Seize lacs et une seule mer

Sébastien Berlendis

Éditions Actes Sud, Coll. Un endroit où aller

144 pages

06/10/2021

17,50 €

 

J’ai des souvenirs de villes comme on a des souvenirs d’amours.

Valery Larbaud, Les Poésies de A.O. Barnabooth - Europe

 

Ciel enfin bleu, le soleil donnera tout son éclat jusqu’à la fin du jour, je peux goûter l’eau du Müggelsee, marcher sur l’étrange dalle de pierre, m’enfoncer dans un sable doux et mou. Cette douceur, la forme, la superficie du lac, sa largeur, le vert des collines qui l’encerclent, je ferme les yeux et mon esprit divague vers d’autres lacs, ceux de Savoie, celui d’Aiguebelette, le préféré de Louise, le mien aussi.

 

Lire un roman de Sébastien Berlendis, c’est s’abandonner à une sensuelle mélancolie et une douce indolence ; accepter d’être déplacé de lieu et de temps, et apprécier la compagnie avec laquelle on partage l’instant. C’est prêter l’oreille à sa voix calme et posée quand il nous raconte sa vie par fragments comme autant de brefs éclats aussi saisissants qu’envoutants. C’est comprendre que même si le je comme dans ses livres précédents lui ressemble furieusement, il faut se garder d’en déduire qu’il s’est égaré dans l’autofiction. Non, il n’est pas question de cela ; j’aime mieux  y voir un auteur qui se raconte en passant par le biais de la fiction littéraire, y agrège ses pensées, ses émotions, des images, des souvenirs, des obsessions aussi, en les faisant coexister en un moment particulier, en nous les faisant ressentir et, partant, en les rendant un peu nôtres.

 

J’ai retrouvé dans Seize lacs et une seule mer paru à l’automne 2021 aux éditions Actes Sud dans l’épatante collection Un endroit où aller ce qui me séduit tant chez Sébastien Berlendis. Je pourrais citer pêle-mêle son intelligence à parler des premières fois ; son attrait pour certains lieux — les bâtiments riches d’histoire(s) — l’emblématique café Sybille, vestige de l’ex-Berlin-Est sur la vaste Karl Marx Allee — ou les belles endormies à l’émouvante décrépitude — la salle de bal Riviera du Langer See dont les pièces à l’abandon et les photographies accrochées aux murs retiennent encore un peu la mémoire de la splendeur passée ; sa préférence pour certains paysages (les bords d’eau) ; son attirance pour les femmes au charme trouble dont les émanations fantomatiques — silhouettes sur des photographies, réflexions sur le miroir d’un lac ou apparitions derrière le voile vaporeux d’une fenêtre — se tiennent comme au bord d’un demi-éveil.

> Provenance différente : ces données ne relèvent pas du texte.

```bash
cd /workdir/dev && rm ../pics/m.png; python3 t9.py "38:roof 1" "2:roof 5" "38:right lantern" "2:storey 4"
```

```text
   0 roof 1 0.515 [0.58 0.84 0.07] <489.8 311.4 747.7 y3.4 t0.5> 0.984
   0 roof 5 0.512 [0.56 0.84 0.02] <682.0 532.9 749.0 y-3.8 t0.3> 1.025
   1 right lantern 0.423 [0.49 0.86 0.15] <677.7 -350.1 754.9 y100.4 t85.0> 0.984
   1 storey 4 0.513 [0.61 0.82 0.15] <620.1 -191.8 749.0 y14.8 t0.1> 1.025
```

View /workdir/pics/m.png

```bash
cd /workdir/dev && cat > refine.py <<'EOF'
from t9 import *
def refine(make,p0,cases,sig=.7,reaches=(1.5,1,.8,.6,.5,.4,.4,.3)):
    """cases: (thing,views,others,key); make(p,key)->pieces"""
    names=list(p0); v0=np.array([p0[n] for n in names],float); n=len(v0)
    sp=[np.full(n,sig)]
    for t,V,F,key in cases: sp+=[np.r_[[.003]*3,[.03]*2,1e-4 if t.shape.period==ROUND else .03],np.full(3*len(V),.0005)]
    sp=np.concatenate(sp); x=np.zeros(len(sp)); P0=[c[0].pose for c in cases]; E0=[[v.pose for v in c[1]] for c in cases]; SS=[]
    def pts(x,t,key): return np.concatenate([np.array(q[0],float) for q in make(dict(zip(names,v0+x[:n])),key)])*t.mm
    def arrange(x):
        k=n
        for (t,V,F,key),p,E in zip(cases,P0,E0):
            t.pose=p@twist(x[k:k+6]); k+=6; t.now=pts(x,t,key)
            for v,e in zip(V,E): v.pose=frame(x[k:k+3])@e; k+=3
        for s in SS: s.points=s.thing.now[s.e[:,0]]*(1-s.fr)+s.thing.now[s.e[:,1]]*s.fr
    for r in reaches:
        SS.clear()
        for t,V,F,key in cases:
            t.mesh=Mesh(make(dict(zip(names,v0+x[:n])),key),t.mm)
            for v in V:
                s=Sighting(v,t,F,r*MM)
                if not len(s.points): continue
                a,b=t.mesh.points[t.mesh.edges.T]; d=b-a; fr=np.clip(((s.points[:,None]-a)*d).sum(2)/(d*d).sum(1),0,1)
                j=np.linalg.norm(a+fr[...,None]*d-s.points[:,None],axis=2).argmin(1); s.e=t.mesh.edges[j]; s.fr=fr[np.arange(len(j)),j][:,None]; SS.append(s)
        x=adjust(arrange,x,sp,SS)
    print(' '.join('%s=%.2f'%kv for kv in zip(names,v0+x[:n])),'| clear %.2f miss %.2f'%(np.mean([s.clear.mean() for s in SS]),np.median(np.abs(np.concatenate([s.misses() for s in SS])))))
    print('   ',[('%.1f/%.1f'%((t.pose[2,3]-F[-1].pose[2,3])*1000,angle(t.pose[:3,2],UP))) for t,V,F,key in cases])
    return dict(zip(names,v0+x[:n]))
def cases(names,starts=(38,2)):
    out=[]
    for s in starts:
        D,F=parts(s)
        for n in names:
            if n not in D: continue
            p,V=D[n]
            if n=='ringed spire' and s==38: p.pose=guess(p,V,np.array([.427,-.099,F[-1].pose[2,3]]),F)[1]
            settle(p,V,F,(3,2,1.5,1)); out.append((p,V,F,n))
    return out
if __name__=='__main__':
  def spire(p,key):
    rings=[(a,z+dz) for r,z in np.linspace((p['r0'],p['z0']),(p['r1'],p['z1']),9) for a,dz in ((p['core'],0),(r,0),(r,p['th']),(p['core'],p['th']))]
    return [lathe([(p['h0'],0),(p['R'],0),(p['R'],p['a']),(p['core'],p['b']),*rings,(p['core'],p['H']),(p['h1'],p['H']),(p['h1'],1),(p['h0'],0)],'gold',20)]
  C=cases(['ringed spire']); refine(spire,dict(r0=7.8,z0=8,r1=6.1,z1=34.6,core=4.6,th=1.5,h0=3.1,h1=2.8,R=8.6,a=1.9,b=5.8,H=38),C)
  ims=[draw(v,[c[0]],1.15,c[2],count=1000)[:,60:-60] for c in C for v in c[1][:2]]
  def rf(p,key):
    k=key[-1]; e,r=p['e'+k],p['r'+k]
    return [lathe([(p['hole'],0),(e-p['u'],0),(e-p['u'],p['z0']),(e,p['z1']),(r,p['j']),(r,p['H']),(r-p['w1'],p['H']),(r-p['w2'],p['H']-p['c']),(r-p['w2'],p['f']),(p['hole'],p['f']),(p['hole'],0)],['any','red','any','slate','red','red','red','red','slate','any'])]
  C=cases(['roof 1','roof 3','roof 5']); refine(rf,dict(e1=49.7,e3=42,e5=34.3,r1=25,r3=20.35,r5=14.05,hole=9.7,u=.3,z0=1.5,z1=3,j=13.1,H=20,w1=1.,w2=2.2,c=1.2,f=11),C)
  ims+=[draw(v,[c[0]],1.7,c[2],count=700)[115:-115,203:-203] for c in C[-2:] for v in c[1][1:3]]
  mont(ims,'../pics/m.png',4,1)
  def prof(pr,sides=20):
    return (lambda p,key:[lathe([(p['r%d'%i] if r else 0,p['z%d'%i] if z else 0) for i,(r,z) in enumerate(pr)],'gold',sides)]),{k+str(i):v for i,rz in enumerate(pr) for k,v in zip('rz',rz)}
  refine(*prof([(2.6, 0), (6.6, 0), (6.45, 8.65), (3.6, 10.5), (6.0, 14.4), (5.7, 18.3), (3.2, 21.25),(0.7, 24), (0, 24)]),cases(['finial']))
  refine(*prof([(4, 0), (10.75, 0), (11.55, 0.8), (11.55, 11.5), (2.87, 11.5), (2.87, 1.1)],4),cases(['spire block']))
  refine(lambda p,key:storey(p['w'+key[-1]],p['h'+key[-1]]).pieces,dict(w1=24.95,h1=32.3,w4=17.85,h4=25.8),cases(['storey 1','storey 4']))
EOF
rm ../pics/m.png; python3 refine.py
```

Mais au vrai, je soupçonne que je lui jalouse avant tout ce que je tiens pour précieux, à savoir un talent à révéler avec justesse et douceur le passage du temps, la mémoire d’un lieu, ce qui s’en va et dont on aimerait retenir une trace sans en abîmer la fragilité.

 

Une trace, c’est précisément ce que trouve sans l’avoir cherchée le narrateur venu, avec Rolleiflex et carnets, passer l’été à Berlin dans l’appartement mis à sa disposition par Nikolas. On a le hasard qu’on mérite, dit-on, et le hasard de ses pas l’a porté chez un brocanteur ; il y a déniché deux enveloppes à soufflet brun contenant une vieille correspondance, des images éparpillées en noir et blanc intact, cadrées avec justesse, comme des plans de cinéma ainsi que deux films Super 8 plus récents. Images et films révèlent deux jeunes femmes à presque cent ans d’écart. Gisele Helm photographiée à la fin des années 1920 et Inna Helm filmée aux abords de six lacs berlinois en 2016.

 

[…] à une seule reprise, elle tourne la tête, le dévoilement de son visage dure à peine une seconde. J’arrête la bande six fois, je note le nom des lacs, je photographie le visage d’Inna et ses poses immobiles.

 

Aller chercher l’histoire derrière les photographies et les films.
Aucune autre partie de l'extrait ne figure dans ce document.